Foi dispensada a realização da audiência preliminar e proferido despacho saneador, que admitiu a ampliação do pedido requerida na réplica, fixou o valor da causa (166.948,81€), indeferiu a invocada nulidade do erro na forma do processo, fixou a matéria assente e elaborou a base instrutória. Teve lugar a audiência de julgamento, que decorreu em diversas sessões e respondeu-se à matéria de facto controvertida, conforme ata da sessão de 6.05.2013. Conclusos os autos, apenas em 12.11.2014, veio a ser proferida sentença, datada de 25.05.2015, que assim decidiu:[2] “Pelo exposto, julgo a ação parcialmente procedente e, em consequência, condeno os Réus a restituírem ao Autor o montante de €10.698,60, acrescido das seguintes quantias, a liquidar em execução de sentença: a) O valor global correspondente à diferença entre as parcelas de juros e as parcelas dos respectivos impostos e comissões de gestão de conta/despesas bancárias, cujos montantes se encontram discriminados no documento de fls. 258 a 263; e b) O montante proporcional ao valor apurado na alínea anterior (que respeita ao saldo de €37.107,34), relativamente à quantia de €10.698,60 (cálculo da remuneração líquida que seria obtida sobre este montante, na proporção correspondente à que for liquidada relativamente ao montante de €37.107,34). A essas quantias acrescem juros de mora à taxa de juro supletiva legal aplicável aos juros civis (que é de 4% ao ano), contados desde 24/11/2009. Absolvo os Réus do mais peticionado.” 1.2 – Do recurso: Inconformado, o autor veio apelar. Impugna a decisão sobre a matéria de facto e pretende que, “alterando a resposta dada à base instrutória dando como provados os arts 1.º, 2.º, 3.º, 5.º, 6.º, 10.º, 14.º, 15.º e não provado o 28.º, concedendo provimento às questões de direito, deverá declarar-se revogada a decisão, substituindo-a por uma que condene os apelados nos pedidos formulados pelo apelante”. Em conformidade com a sua pretensão recursória, apresenta as seguintes Conclusões: 1 – A relação a que se referem os autos entre apelante e apelados teve início desde há mais de 10 anos e decorreu durante quase uma década.

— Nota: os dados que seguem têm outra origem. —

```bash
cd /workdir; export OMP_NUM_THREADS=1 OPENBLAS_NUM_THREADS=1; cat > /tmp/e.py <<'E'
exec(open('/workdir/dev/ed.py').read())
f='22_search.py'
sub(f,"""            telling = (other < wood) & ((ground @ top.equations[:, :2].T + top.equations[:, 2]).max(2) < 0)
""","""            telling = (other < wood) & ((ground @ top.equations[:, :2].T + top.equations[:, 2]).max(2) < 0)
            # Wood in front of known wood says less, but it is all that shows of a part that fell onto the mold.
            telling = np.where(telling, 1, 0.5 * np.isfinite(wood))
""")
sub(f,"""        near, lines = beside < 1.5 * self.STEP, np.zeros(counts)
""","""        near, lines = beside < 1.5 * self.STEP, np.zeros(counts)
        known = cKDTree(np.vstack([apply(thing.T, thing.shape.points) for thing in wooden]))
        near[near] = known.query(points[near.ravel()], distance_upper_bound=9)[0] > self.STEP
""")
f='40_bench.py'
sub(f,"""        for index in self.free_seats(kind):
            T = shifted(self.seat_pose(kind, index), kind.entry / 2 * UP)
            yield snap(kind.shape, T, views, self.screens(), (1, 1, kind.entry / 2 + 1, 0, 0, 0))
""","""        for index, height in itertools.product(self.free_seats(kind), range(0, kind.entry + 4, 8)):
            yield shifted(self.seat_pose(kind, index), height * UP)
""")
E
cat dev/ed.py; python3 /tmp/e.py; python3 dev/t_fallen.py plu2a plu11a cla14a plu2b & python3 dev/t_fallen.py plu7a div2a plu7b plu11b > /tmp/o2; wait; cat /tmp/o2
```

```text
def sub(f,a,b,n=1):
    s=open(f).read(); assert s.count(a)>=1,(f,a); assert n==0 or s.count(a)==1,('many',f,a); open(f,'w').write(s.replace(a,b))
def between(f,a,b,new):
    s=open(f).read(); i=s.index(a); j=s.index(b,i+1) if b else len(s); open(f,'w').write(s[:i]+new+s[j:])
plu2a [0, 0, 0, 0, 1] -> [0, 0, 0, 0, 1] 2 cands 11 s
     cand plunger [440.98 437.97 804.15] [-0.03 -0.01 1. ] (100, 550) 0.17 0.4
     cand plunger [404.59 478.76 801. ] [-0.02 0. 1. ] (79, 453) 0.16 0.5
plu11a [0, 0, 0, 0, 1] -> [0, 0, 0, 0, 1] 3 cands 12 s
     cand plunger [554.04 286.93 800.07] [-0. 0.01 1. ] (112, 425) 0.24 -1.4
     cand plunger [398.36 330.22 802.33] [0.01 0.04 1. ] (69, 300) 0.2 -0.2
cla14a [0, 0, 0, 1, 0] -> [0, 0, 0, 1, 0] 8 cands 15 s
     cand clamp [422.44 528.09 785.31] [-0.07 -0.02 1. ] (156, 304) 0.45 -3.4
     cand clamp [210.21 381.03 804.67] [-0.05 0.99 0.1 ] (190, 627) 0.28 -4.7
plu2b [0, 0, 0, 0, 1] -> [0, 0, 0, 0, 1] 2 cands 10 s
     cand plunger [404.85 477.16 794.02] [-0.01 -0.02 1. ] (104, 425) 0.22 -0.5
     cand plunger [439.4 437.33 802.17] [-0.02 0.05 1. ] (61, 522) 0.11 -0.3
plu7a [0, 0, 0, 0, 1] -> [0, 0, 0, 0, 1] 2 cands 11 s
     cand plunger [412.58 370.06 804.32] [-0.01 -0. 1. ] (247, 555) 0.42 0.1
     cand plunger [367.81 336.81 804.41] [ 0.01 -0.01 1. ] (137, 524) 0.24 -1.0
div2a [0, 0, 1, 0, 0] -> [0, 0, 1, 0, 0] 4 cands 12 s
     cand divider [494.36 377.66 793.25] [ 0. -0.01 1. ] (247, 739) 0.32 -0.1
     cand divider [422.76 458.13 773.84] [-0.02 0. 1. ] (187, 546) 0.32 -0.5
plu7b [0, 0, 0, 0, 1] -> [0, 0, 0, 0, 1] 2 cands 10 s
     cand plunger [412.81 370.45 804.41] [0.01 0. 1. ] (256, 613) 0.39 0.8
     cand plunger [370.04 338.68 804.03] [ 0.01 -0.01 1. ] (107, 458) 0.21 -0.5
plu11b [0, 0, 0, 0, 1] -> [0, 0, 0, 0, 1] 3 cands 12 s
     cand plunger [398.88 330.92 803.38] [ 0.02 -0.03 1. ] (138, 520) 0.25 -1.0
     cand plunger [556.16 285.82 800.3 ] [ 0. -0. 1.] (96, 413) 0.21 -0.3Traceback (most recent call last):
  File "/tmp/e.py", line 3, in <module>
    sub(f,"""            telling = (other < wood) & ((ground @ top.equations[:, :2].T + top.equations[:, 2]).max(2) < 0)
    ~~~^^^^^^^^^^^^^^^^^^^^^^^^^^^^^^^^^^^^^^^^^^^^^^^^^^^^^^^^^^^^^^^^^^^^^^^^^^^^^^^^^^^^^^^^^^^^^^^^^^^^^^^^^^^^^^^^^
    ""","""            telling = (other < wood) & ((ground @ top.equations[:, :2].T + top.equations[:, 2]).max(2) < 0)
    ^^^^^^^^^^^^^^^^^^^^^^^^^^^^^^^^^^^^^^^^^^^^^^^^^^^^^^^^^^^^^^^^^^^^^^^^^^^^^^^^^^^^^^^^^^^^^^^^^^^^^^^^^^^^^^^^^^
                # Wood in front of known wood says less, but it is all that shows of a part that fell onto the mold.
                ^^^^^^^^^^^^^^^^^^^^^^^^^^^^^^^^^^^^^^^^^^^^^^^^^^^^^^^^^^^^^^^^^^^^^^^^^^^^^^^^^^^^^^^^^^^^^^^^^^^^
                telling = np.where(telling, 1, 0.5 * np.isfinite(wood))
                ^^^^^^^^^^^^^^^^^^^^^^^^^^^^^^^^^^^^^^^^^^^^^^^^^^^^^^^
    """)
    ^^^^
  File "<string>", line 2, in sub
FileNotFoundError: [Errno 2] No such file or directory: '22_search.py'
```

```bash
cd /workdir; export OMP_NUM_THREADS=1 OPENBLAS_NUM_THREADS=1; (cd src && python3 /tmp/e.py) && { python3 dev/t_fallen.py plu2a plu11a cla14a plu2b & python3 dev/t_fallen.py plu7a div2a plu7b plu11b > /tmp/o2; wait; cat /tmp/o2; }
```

2 – Baseou-se na confiança existente entre as partes.

3 – Na análise critica das provas o Meritíssimo Juiz “a quo” ao longo das páginas tece meras conjeturas e raciocínios sem fundamento, com conclusões partidárias, dúbias e contraditórias.

4 – Não usa um critério sequencial para dar resposta à Base Instrutória.

5 – Só nas páginas 15 e 16 enuncia as razões que o levaram a considerar como não provado o art. 1.º e as razões das respostas restritivas aos arts. 2.º e 3.º.

6 - E relativamente ao art.º 1.º da Base Instrutória baseia a sua resposta no facto do autor ser titular único de uma conta bancária desde finais de 2004, e não ter demonstrado dificuldade em a usar, gerir e administrar, nunca tendo pedido ajuda para esse efeito.

7 – O apelante abriu uma conta na G… e pediu ajuda à testemunha H…, que o ajudou a abrir as contas, a fazer os pagamentos por débito em conta de todas as despesas mensais correntes, tinha as cadernetas que as atualizava mensalmente e controlava os seus saldos, isto é, fazia ela a gestão da conta.

8 - Ainda em 2010 ou 2011, a testemunha I… teve que ajudar o apelante que não sabia fazer uma simples transferência bancária.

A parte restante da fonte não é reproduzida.